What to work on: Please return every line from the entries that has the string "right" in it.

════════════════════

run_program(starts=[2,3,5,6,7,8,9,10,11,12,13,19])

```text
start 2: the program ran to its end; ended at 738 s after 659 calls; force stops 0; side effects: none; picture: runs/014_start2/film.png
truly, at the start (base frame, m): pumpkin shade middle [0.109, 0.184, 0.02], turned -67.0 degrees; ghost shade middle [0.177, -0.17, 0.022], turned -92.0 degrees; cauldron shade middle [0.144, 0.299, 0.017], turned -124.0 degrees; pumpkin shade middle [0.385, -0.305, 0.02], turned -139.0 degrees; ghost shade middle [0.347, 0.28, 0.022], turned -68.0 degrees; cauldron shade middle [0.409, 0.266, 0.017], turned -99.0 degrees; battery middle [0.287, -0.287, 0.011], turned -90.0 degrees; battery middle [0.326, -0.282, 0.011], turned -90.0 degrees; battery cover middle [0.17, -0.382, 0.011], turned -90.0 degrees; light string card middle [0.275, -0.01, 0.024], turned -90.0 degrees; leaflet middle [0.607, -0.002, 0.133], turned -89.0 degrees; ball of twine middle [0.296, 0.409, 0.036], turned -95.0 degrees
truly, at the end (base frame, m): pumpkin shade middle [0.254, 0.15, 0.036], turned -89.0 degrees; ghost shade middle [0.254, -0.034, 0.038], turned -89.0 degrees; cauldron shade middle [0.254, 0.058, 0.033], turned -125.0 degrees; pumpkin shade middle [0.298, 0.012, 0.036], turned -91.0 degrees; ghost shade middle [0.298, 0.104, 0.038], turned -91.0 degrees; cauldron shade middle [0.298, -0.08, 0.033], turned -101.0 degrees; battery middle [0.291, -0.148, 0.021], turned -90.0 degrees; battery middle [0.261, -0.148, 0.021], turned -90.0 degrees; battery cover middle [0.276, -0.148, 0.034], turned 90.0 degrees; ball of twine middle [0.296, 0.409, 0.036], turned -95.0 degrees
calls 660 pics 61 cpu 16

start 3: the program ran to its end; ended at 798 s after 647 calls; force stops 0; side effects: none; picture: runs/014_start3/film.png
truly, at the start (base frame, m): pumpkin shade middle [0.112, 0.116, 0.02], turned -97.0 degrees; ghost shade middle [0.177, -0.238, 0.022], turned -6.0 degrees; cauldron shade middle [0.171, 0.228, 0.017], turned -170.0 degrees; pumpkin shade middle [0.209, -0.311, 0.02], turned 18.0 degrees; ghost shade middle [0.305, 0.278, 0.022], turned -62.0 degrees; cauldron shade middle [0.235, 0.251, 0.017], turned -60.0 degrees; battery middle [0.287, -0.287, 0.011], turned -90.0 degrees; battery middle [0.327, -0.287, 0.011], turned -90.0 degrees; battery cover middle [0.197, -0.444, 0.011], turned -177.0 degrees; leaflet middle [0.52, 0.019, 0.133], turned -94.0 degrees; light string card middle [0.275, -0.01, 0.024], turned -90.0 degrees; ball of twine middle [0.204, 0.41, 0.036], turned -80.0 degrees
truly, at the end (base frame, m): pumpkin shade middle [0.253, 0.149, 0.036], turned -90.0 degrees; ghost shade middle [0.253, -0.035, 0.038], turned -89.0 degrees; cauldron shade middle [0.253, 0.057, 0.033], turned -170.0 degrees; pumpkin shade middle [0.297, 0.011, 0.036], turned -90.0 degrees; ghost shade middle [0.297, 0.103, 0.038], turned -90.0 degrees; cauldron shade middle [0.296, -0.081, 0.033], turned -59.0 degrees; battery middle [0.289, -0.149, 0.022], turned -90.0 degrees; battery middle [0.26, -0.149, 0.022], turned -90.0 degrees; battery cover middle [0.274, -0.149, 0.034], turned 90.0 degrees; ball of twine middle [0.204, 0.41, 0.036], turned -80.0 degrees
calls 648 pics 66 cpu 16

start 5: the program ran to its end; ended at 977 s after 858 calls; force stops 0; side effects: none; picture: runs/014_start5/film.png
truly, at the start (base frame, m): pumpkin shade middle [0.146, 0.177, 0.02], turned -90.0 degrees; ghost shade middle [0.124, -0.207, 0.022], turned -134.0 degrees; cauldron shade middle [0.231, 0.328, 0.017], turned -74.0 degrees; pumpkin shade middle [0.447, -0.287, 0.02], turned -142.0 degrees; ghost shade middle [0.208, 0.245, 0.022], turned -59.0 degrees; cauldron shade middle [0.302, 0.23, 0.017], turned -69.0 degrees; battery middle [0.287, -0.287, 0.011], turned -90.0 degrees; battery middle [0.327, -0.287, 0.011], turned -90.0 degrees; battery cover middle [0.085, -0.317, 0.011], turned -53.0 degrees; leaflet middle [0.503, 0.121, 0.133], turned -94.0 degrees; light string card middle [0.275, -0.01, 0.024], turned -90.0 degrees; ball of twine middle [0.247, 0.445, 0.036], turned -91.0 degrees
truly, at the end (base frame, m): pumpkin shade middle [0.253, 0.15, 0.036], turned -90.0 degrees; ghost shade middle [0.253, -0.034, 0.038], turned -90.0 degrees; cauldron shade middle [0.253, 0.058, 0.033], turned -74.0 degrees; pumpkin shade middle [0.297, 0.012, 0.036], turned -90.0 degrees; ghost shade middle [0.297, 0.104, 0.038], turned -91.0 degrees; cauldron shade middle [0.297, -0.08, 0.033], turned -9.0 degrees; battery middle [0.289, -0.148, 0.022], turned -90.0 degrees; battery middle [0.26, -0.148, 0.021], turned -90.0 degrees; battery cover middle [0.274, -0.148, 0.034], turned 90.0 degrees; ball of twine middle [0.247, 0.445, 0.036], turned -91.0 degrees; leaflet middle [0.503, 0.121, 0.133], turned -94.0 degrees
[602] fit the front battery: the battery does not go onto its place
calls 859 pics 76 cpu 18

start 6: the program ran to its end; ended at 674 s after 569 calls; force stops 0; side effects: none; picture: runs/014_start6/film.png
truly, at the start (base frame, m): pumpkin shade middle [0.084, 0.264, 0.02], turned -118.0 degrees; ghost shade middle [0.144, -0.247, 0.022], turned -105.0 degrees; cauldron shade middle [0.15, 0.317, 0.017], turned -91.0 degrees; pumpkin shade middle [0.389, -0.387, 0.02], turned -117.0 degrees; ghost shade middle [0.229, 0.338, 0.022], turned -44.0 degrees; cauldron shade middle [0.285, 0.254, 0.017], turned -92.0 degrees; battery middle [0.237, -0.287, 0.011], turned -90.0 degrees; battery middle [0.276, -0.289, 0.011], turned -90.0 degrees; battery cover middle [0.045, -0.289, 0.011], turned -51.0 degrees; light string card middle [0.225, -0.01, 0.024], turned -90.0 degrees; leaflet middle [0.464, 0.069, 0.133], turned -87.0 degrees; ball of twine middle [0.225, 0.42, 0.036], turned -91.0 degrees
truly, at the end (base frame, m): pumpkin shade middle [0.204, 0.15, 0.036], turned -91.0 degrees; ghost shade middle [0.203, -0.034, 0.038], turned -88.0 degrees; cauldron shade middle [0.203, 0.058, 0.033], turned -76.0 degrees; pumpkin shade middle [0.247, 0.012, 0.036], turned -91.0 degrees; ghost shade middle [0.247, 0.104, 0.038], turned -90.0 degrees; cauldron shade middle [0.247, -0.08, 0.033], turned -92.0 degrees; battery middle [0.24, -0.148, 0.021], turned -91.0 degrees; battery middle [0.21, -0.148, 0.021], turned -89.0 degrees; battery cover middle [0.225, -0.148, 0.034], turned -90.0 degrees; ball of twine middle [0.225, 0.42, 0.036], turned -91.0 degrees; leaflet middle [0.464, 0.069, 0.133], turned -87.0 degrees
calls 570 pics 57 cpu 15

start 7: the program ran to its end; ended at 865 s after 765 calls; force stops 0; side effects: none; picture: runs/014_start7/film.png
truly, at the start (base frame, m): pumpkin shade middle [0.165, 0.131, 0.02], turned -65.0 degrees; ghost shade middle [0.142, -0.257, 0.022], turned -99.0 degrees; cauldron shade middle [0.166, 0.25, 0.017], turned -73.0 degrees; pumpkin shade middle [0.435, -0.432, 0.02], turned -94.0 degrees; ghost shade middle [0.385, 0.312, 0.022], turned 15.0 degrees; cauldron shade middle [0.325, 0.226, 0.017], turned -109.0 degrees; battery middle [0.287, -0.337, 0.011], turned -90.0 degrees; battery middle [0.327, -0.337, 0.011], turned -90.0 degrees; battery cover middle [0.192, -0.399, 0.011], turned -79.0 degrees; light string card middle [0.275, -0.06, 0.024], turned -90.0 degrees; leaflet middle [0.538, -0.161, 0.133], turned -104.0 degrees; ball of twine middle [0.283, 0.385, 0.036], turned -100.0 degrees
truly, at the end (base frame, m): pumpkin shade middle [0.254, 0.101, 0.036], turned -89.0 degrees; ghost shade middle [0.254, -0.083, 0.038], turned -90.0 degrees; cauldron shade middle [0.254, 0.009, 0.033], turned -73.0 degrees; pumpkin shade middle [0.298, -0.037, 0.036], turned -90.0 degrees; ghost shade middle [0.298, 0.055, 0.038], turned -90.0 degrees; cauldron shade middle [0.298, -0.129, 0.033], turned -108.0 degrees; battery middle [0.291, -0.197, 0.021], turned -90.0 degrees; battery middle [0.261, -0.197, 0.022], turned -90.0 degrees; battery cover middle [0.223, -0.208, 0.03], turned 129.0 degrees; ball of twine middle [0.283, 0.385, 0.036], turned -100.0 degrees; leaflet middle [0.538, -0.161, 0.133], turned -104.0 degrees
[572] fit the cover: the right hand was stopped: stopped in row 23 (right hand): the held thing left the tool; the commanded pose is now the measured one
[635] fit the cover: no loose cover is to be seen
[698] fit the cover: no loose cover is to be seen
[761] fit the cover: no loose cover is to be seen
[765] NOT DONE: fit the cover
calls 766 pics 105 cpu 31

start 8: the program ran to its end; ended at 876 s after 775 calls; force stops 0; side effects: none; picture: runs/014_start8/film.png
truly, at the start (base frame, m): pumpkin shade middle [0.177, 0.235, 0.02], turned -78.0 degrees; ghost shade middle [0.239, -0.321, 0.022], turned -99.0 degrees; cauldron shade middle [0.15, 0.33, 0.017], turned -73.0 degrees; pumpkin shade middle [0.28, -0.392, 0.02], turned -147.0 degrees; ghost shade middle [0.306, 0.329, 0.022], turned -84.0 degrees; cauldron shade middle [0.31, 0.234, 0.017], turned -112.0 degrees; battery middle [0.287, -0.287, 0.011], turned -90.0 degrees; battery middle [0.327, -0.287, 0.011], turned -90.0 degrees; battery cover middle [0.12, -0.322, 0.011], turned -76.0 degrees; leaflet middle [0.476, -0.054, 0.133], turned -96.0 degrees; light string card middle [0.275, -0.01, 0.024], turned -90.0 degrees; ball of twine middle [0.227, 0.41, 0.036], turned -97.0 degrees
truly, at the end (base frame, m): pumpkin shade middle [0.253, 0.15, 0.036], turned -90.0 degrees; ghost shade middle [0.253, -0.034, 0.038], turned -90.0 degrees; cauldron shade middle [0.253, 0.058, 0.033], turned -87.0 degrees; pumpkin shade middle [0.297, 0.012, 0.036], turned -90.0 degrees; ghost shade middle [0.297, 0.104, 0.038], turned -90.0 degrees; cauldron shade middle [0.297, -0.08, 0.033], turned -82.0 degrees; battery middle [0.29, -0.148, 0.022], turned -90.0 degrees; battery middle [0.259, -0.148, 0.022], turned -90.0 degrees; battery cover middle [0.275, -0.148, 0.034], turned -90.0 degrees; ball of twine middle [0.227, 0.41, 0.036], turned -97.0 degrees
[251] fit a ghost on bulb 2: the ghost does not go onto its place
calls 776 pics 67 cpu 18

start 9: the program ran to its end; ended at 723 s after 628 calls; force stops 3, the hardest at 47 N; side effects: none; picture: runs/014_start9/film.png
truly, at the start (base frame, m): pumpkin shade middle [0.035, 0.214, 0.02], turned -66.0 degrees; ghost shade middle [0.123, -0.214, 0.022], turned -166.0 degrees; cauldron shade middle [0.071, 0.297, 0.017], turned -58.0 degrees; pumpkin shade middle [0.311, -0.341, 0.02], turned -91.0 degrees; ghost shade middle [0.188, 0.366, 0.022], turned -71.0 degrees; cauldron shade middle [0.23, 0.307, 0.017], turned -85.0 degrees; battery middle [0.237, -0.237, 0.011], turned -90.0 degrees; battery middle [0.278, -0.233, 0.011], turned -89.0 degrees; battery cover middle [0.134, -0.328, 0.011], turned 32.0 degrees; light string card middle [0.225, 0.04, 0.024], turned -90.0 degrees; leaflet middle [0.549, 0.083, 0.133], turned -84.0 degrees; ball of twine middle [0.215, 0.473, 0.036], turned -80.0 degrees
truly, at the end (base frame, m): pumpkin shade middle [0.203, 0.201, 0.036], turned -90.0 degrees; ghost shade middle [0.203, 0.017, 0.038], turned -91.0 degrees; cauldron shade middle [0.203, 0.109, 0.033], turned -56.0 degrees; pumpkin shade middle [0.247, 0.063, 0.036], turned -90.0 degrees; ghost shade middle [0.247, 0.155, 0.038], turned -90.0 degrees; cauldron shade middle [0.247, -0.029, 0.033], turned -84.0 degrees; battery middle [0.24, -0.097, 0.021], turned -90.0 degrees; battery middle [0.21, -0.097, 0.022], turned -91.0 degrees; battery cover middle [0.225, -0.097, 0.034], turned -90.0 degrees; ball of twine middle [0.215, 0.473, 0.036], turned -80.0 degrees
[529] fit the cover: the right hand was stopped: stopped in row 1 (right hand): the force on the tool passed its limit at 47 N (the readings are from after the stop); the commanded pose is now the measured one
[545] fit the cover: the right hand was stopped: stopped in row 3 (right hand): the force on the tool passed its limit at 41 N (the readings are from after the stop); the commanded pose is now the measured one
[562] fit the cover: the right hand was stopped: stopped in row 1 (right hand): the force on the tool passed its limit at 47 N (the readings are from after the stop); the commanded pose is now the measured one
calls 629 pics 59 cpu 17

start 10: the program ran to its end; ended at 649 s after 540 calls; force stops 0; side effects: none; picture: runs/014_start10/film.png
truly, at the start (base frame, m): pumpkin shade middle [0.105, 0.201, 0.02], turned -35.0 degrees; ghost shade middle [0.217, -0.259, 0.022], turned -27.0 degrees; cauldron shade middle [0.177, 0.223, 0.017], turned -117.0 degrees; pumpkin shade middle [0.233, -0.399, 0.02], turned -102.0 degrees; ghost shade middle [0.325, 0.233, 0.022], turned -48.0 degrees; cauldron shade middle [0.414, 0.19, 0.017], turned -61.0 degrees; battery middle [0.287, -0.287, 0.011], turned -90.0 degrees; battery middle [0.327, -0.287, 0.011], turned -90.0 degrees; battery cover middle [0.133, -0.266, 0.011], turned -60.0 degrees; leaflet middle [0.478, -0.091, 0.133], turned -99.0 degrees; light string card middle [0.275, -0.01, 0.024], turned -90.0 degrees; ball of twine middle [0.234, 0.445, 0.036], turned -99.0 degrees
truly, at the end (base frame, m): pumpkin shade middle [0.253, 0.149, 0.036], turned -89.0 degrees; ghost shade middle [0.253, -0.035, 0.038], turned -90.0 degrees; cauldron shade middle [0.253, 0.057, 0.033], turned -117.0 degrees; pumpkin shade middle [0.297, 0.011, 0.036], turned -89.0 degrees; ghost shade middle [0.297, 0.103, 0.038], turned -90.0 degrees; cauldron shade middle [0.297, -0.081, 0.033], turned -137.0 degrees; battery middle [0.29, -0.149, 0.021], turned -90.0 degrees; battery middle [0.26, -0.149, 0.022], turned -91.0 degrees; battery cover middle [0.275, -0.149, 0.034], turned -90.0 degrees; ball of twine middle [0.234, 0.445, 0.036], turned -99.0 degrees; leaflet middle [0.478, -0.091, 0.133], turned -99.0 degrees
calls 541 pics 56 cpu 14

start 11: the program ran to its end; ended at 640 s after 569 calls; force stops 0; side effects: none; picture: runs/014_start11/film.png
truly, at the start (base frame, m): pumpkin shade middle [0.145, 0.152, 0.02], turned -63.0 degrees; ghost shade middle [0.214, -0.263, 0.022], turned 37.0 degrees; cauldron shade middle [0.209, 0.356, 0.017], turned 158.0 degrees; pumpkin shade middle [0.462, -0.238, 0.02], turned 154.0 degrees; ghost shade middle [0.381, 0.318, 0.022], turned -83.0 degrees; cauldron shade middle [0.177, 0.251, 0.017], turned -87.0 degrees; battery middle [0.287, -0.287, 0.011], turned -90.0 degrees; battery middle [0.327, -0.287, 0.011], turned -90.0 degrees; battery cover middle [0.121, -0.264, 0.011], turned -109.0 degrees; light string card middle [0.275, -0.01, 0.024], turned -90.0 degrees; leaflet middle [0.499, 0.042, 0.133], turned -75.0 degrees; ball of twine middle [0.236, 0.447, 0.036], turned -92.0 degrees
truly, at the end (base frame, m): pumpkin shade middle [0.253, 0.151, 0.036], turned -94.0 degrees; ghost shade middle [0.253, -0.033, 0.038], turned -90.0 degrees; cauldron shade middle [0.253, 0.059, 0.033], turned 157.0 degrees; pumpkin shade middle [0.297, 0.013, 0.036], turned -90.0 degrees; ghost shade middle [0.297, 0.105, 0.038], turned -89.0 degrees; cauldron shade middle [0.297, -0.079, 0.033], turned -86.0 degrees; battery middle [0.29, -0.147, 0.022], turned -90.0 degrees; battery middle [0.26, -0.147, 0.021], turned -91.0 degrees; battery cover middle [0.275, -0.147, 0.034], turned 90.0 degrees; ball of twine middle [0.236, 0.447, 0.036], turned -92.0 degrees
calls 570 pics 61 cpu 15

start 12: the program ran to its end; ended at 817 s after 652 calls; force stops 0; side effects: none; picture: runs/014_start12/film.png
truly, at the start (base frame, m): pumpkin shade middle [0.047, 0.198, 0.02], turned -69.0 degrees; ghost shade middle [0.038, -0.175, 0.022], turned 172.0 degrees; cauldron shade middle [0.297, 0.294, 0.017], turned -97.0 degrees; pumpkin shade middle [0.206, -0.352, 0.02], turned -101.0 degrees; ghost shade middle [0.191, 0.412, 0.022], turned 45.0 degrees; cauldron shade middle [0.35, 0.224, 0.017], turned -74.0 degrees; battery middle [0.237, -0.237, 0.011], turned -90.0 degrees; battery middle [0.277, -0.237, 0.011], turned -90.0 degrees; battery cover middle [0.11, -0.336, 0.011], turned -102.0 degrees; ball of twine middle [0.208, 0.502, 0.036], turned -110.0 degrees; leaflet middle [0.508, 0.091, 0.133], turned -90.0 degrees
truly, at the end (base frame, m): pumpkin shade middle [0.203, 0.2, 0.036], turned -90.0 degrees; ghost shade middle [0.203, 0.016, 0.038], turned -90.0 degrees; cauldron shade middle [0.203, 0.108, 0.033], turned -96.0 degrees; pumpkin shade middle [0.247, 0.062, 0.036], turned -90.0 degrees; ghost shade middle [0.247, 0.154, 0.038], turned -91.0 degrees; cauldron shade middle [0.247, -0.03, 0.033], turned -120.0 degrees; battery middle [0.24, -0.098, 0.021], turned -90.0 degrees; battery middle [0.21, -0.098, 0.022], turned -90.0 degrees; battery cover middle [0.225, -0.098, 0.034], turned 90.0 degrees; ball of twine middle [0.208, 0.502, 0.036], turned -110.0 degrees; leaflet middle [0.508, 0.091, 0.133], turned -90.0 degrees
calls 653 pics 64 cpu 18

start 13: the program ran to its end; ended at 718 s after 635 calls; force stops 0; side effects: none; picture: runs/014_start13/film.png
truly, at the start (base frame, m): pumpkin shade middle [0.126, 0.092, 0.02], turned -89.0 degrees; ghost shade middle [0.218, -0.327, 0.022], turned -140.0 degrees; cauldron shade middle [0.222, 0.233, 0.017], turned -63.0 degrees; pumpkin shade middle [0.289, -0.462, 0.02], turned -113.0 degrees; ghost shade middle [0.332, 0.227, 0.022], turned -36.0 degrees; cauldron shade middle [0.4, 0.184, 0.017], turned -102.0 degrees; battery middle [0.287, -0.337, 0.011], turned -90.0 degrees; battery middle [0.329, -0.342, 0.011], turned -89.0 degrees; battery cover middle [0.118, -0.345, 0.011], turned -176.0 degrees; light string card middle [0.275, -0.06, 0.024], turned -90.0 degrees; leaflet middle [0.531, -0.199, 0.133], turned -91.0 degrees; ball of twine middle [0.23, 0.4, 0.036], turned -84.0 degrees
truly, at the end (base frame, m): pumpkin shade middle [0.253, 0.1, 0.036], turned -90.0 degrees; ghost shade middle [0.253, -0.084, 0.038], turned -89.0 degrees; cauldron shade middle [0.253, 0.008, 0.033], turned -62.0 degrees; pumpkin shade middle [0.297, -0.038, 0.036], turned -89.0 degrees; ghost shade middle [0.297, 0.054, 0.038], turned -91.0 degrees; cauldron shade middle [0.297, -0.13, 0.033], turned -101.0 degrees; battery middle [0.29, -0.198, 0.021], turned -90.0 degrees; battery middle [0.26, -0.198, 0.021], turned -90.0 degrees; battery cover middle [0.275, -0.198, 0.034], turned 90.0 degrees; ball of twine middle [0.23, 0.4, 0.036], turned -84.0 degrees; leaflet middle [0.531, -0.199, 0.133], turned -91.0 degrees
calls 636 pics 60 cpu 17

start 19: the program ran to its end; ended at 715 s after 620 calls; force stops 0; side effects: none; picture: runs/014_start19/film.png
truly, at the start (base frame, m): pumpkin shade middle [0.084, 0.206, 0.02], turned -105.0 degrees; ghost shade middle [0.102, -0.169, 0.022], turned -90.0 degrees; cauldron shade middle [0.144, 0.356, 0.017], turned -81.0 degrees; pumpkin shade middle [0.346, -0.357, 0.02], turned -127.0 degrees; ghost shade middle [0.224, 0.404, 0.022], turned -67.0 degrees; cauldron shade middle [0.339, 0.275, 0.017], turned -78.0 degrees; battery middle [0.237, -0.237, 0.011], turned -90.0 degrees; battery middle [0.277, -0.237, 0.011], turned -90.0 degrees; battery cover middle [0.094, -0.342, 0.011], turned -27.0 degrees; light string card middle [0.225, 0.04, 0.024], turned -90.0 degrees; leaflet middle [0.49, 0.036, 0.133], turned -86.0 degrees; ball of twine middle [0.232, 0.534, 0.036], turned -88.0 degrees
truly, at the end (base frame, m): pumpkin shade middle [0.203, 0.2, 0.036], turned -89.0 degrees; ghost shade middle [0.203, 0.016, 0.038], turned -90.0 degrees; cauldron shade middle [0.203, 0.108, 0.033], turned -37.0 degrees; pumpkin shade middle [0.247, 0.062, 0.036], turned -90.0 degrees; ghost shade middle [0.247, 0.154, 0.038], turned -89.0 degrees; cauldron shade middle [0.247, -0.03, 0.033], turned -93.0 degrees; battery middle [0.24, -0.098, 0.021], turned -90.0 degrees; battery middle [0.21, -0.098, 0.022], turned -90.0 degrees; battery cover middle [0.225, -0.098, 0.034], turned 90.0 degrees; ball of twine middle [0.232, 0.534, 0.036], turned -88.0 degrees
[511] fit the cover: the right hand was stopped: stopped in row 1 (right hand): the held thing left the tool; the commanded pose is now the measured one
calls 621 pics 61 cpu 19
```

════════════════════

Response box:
[572] fit the cover: the right hand was stopped: stopped in row 23 (right hand): the held thing left the tool; the commanded pose is now the measured one
[529] fit the cover: the right hand was stopped: stopped in row 1 (right hand): the force on the tool passed its limit at 47 N (the readings are from after the stop); the commanded pose is now the measured one
[545] fit the cover: the right hand was stopped: stopped in row 3 (right hand): the force on the tool passed its limit at 41 N (the readings are from after the stop); the commanded pose is now the measured one
[562] fit the cover: the right hand was stopped: stopped in row 1 (right hand): the force on the tool passed its limit at 47 N (the readings are from after the stop); the commanded pose is now the measured one
[511] fit the cover: the right hand was stopped: stopped in row 1 (right hand): the held thing left the tool; the commanded pose is now the measured one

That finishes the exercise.